So will the expiry of the ban lead to a sudden rout of this maligned group of shares as short sellers gang up on them? It’s tempting to think so. After all on 18th September 2008, the day that the ban was introduced, shares in the banking sector rose by 21 per cent. Some analysts are expecting a severe reversal when the ban is lifted as the hedge funds get to work again.

I’m not so sure though. As Mr Bearbull points out this week (see page 17), the ban did nothing to protect the value of financial shares while it was in force – the banking sector has fallen by 32 per cent since 18th September. The scale of the industry’s collapse more than outweighed the impact (if any) of the ban on short selling.

And the end of the ban will also have its advantages. One of the benefits of the recent growth in instruments such as spread betting, contracts for difference and covered warrants is that private investors are now on a level playing field with the hedge funds when it comes to having the ability to go short. Individuals now have the freedom to either speculate that prices will fall or to hedge existing long positions in a certain share or sector. The FSA’s ban deprived investors of the ability to protect their portfolios precisely at the time when they needed it most.

The ban also reduced liquidity. According to research from the London Stock Exchange, spreads in those shares covered by the ban have widened by 150 per cent more than spreads in a control sample of other shares. And turnover in those shares has fallen by 21 per cent since the ban was introduced, against a 42 per cent increase in turnover in the control sample.

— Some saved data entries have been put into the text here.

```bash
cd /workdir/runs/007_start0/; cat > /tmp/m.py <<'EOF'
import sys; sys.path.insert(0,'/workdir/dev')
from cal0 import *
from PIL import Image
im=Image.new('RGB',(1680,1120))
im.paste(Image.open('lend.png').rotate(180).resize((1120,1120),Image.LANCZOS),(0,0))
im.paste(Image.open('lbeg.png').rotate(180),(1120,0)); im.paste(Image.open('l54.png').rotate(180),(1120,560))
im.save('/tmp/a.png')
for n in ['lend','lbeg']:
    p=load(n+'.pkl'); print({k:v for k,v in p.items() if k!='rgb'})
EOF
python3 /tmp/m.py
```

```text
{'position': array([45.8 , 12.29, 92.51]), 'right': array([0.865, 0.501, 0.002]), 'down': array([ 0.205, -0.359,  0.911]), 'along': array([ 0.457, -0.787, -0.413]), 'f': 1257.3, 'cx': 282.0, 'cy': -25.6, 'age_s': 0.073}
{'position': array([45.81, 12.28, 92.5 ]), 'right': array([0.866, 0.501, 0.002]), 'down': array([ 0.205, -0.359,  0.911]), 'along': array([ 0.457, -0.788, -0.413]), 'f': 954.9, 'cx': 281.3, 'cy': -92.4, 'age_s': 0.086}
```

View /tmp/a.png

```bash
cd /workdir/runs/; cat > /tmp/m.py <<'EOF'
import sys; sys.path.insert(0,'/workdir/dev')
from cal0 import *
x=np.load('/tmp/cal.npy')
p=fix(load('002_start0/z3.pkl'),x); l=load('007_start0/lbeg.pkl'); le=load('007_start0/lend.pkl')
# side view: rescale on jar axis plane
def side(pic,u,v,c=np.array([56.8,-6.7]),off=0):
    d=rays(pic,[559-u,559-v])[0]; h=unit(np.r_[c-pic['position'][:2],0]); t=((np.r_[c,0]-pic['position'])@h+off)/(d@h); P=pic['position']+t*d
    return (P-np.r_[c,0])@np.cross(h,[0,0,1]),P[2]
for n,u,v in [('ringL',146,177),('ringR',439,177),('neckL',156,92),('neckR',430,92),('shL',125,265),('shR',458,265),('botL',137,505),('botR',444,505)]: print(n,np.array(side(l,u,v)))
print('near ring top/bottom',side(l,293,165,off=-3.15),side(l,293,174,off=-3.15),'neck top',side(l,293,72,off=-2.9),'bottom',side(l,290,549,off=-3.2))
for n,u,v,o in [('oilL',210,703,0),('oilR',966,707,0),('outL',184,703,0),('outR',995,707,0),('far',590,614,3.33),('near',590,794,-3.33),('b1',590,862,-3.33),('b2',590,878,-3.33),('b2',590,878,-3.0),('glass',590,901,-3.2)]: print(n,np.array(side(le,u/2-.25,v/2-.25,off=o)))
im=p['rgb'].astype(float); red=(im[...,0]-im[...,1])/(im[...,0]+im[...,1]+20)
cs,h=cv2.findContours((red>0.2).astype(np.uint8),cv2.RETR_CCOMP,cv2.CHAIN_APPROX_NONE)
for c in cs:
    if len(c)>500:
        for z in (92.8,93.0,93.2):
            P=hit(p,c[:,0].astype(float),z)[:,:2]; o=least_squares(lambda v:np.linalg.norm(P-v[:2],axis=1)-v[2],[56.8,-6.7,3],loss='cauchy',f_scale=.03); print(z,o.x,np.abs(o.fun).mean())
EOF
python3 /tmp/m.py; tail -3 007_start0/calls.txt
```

So the end to the ban is welcome, despite the fears of many who have invested in the sector. Just as it failed to protect share prices when it was in force, it is unlikely to damage prices when it is repealed. That said, the FSA’s extension of disclosure requirements for short sellers is also to be welcomed. Despite the howls of protest from some in the hedge fund industry, a more transparent market is a more efficient one. Better disclosure of short positions will surely help that transparency.

WHAT DO YOU THINK?
Should the FSA have continued the ban? Or is short-selling part and parcel of a normal market? Send us your views here (opens in new window)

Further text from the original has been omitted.